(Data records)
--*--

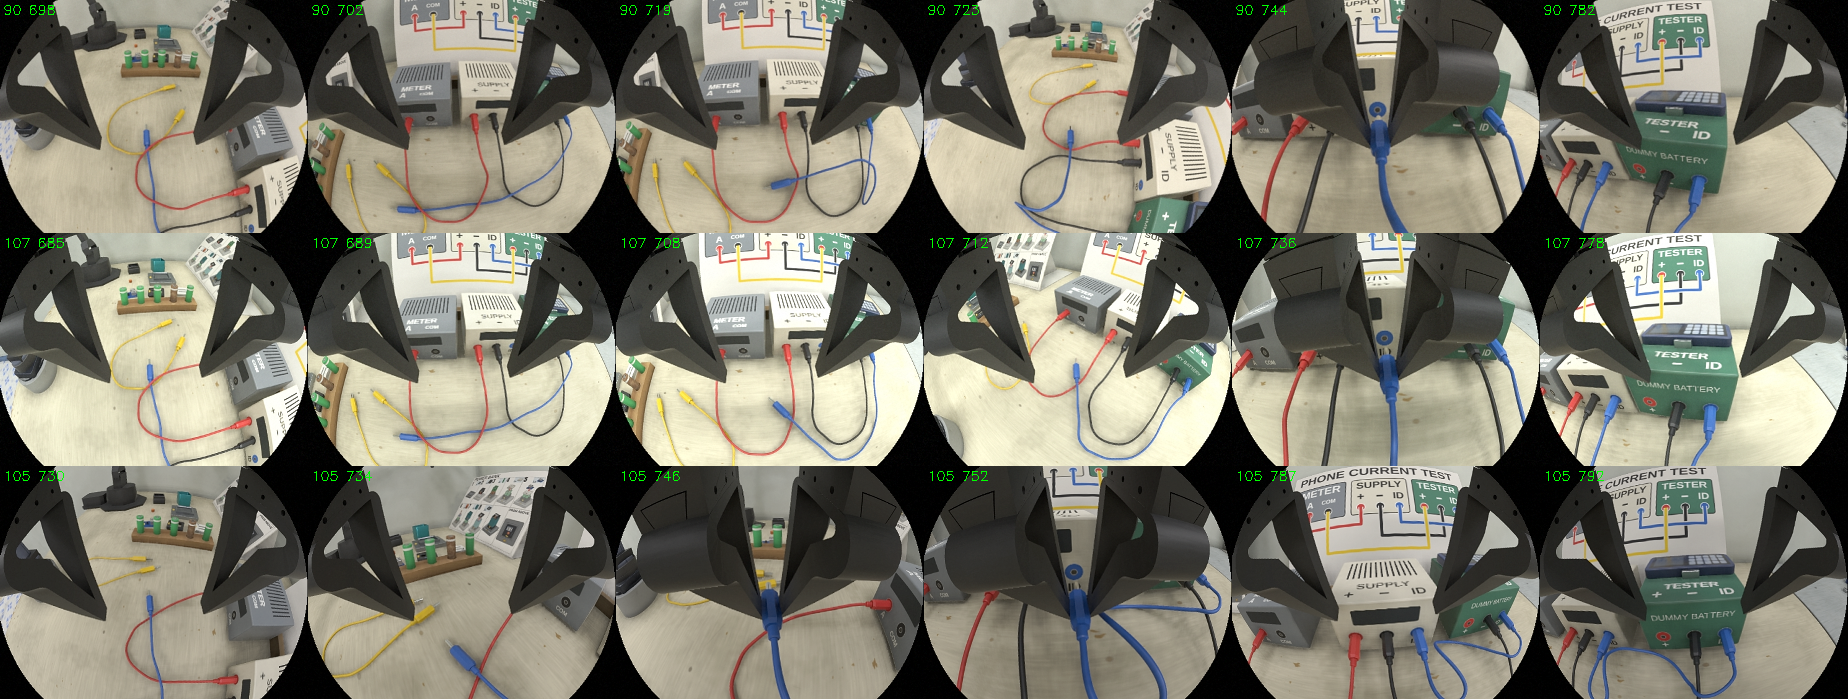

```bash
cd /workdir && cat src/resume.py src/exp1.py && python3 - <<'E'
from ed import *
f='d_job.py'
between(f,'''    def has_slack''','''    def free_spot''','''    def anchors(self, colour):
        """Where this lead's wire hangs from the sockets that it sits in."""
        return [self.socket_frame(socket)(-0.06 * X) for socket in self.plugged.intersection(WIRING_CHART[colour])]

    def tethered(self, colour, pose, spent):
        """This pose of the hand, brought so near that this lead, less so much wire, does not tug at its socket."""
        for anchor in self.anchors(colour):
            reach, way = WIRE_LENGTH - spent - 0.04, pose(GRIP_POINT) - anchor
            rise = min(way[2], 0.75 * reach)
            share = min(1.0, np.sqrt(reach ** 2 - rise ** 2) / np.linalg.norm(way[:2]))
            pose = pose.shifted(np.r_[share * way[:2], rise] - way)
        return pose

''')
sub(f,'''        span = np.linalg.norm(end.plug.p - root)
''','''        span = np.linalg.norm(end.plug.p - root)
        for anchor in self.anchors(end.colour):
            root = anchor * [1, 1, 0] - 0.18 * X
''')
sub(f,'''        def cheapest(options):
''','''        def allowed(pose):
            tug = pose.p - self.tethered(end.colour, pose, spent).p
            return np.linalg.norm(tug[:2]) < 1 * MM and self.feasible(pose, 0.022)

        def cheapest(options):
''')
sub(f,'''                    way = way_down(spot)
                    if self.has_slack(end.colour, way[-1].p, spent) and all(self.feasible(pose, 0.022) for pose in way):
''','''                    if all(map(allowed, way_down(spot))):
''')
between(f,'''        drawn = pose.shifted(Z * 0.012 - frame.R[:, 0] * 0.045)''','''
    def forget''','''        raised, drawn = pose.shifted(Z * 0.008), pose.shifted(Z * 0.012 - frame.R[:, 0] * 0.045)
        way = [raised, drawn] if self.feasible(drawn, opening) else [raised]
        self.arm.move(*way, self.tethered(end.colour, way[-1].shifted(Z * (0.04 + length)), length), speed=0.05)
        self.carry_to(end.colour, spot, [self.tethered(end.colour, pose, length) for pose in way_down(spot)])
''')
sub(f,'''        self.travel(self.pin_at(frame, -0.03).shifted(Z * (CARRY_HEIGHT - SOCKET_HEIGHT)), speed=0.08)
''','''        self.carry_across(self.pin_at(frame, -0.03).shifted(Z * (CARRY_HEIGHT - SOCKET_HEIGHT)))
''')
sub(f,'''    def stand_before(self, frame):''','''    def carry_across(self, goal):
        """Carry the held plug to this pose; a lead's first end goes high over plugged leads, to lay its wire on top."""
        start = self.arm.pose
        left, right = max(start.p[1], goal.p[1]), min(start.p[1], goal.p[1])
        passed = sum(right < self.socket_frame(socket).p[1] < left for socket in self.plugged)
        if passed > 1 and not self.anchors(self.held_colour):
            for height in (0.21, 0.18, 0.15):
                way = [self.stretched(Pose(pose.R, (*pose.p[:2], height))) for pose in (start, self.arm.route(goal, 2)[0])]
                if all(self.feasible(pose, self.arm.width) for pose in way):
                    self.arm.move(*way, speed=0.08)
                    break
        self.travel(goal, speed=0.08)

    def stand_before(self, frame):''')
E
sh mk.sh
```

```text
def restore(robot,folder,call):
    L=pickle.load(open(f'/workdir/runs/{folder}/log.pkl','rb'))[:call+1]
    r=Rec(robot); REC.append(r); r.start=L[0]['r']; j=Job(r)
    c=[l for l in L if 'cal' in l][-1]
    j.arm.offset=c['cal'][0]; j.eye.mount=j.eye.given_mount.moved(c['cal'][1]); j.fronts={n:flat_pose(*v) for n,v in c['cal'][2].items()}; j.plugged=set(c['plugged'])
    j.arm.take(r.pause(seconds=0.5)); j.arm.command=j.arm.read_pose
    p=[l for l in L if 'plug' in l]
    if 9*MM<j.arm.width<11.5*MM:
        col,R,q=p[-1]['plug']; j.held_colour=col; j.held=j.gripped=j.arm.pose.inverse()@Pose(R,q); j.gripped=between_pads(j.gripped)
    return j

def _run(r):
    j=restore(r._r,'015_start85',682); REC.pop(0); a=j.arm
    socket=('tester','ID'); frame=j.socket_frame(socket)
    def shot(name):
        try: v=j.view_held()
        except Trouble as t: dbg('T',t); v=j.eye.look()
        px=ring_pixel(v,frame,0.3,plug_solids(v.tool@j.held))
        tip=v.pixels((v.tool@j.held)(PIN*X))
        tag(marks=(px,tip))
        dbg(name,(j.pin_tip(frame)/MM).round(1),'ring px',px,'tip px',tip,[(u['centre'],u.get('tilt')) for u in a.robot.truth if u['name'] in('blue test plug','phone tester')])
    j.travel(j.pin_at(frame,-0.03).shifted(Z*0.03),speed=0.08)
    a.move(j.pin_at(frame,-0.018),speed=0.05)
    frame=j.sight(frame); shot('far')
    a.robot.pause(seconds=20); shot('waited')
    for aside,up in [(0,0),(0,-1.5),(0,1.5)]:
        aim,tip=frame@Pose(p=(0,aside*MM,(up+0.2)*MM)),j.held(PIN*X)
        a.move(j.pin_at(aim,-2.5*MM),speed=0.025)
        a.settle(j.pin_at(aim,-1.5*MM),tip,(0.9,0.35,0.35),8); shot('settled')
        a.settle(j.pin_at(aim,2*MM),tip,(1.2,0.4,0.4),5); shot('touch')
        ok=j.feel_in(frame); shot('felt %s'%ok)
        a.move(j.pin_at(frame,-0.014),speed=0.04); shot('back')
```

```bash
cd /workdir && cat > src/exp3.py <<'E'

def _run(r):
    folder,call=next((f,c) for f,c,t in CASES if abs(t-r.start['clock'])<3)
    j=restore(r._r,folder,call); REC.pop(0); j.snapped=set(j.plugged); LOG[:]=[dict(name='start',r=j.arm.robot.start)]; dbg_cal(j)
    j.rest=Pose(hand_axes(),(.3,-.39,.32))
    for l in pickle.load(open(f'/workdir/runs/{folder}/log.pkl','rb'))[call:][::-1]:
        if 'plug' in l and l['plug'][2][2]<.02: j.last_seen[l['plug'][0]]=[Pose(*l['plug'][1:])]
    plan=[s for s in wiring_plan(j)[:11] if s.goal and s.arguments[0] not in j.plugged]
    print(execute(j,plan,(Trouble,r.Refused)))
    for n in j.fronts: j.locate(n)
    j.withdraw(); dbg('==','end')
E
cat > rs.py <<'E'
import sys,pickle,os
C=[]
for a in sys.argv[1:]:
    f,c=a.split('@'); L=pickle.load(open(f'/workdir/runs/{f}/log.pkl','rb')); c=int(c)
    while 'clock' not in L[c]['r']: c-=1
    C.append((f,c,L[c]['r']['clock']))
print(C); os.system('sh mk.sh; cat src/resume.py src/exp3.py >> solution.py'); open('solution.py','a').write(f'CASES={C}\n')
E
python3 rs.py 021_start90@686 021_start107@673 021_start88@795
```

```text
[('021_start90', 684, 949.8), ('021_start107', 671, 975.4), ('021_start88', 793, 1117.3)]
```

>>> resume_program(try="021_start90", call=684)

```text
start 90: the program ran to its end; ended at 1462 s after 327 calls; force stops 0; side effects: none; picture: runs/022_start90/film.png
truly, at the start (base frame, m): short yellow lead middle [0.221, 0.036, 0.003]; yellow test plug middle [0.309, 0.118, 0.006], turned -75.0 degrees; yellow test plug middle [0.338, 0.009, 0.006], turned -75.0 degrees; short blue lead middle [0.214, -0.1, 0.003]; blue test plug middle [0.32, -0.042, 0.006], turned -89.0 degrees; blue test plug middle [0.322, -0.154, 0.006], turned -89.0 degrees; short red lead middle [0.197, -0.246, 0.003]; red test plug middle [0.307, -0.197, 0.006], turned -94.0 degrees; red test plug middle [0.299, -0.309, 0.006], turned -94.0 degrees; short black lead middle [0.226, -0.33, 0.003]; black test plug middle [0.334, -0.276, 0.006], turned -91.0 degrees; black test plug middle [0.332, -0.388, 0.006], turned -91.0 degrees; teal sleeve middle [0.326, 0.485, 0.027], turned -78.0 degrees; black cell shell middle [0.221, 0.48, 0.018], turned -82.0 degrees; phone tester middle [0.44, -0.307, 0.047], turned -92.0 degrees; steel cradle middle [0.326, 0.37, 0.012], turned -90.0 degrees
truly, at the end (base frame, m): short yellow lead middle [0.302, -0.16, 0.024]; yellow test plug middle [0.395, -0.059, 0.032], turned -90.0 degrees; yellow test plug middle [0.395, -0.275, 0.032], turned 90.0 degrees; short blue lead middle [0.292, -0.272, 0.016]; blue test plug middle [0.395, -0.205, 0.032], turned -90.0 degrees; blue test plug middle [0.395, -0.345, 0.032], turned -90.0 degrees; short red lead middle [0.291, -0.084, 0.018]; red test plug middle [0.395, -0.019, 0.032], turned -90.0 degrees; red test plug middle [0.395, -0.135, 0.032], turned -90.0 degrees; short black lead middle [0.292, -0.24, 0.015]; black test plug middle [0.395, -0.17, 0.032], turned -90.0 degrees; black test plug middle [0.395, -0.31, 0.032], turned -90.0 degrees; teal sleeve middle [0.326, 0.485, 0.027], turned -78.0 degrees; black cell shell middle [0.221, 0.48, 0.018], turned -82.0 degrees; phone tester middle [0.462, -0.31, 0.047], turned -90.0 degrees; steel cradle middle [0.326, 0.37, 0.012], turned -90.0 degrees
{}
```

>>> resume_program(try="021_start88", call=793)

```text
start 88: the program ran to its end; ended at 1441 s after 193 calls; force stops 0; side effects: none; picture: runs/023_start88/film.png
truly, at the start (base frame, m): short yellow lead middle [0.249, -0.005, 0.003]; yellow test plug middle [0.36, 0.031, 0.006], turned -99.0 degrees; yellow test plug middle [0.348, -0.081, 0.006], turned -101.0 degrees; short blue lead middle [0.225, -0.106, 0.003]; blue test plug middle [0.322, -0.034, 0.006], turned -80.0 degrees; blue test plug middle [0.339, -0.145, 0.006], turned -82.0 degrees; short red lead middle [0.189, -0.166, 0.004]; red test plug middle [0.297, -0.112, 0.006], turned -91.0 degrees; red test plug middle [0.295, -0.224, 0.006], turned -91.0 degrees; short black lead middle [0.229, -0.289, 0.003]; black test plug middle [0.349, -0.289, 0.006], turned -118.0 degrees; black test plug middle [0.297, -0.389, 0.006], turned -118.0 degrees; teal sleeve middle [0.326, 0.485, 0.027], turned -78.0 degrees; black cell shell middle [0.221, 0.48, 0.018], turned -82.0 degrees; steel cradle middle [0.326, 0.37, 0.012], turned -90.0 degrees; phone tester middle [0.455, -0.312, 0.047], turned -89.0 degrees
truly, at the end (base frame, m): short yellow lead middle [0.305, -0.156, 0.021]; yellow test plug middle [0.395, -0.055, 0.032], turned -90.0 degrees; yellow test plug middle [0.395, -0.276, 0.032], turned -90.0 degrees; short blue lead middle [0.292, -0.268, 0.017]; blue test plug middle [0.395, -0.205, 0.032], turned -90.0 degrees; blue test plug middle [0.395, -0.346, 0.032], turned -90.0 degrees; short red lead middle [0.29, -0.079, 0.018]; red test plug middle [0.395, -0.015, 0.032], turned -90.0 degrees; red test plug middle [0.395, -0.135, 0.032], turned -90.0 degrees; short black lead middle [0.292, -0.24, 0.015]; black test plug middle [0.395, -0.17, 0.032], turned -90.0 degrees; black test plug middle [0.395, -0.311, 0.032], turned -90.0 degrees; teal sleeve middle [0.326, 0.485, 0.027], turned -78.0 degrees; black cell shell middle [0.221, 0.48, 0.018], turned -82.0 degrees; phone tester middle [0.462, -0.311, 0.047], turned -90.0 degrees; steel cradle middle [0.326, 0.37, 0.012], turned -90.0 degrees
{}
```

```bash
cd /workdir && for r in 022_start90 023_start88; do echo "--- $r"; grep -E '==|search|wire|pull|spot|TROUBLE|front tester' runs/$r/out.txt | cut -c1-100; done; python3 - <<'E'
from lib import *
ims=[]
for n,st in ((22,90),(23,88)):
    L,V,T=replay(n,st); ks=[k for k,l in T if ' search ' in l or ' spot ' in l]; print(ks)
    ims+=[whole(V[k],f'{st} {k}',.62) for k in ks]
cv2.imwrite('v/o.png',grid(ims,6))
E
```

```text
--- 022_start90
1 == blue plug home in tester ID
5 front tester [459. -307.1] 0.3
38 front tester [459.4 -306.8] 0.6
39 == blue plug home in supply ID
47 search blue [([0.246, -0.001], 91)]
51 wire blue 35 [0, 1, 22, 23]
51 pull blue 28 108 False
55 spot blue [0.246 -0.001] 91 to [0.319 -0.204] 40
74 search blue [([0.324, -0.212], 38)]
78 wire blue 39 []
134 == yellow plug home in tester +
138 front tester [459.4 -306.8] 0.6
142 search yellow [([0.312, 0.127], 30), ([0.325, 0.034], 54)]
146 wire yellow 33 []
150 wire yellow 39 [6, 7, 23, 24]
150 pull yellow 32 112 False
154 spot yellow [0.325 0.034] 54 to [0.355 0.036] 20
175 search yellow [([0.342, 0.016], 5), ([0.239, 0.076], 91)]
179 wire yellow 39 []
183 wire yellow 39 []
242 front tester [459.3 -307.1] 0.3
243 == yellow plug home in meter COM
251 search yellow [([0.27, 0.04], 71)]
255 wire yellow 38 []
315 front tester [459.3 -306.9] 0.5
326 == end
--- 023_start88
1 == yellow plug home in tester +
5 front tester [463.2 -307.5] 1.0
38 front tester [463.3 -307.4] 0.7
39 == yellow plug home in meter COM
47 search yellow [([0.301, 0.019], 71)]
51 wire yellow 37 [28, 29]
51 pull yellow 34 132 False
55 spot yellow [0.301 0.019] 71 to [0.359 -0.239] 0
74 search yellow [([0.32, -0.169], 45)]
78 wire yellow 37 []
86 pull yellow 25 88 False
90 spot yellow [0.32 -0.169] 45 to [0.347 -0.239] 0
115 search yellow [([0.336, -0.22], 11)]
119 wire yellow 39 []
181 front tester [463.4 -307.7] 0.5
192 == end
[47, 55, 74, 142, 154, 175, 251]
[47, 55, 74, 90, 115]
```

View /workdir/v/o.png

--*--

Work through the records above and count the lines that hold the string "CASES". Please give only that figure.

2